I realize everyone has different wants and needs but I guess I’m conditioned to not need a “larger” screen from a phone. I have iPads and computers when I need that. Then I look at the fact that a foldable is essentially twice as thick. If they go with a “tall” form factor (like Galaxy Fold) the thickness would make it even harder to stash in pockets. If they go with a short-when-folded (like the render), there are other problems like the need to unfold in order to do anything other than maybe answering a call. I just don’t see the appeal.
After using pixel fold phones and Samsung’s folding phones for a while, the appeal is pretty obvious for phones that are horizontal folding phones
- Way better ergonomics typing, reading, and taking pictures (even with complimentary use of spatial computing hardware like XReal glasses)
- Dramatically minimizes the need to buy an iPad mini or bring your iPad Pro with you
- For Apple can justify Mx silicon, iPad app support, and Apple pencil support to an iPhone product essentially making the foldable an iPad Mini Pro.
When I use my iPhone 16 Pro Max as ny daily personal phone, I can’t help but to feel it’s extremely archaic to use in comparison to the ergonomic gains of such devices; I keep thinking: “If only Apple created a foldable phone that expands to be mini tablet sized ; it would eliminate the need for me to ever think about iPad mini which is always inadequate for me having a iPad Pro”.

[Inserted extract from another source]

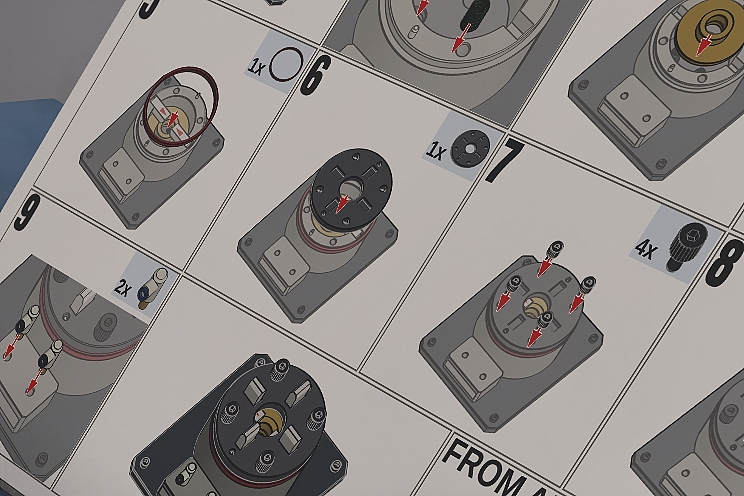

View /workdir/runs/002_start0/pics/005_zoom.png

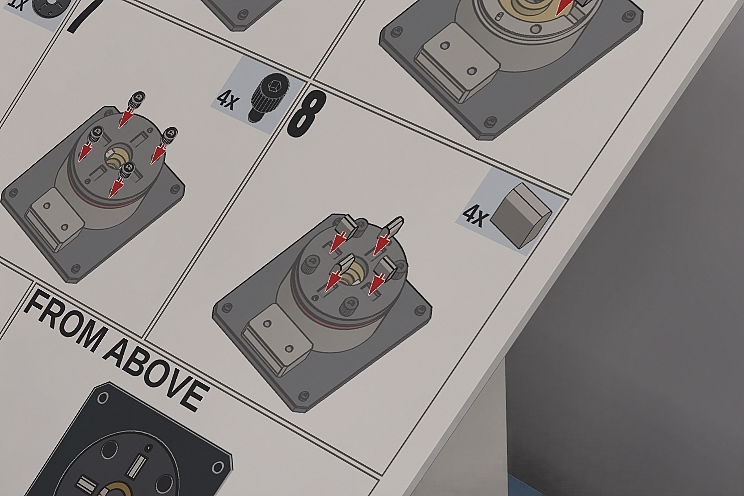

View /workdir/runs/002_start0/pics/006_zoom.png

Typing, reading, and taking photos with a back panel the subjects can see in real-time how they look is invaluable for times or situations I can’t bring my DSLR.
I’d be tremendously disappointed if they go the Razer flip route as the sole option in their foldable phones line-up; that’s more appropriate for iPhone SE class of users vs their iPhone Pro audience.
A new foldable that’s a tier above the iPhone Pro makes the most sense.
It will ultimately be more expensive (absolutely zero way around that) with the trade-offs worth it for the target audience of the iPhone with Apple merely having more profit margins and a tier that served better as a base of upcoming tech features maybe available to mainstream devices gen or so later…
Early adopters and intended long-term target audiences of the devices such as creative professionals can more immediately have such phones available to them at launch as it won’t be viable and be scoffed by mainstream audiences.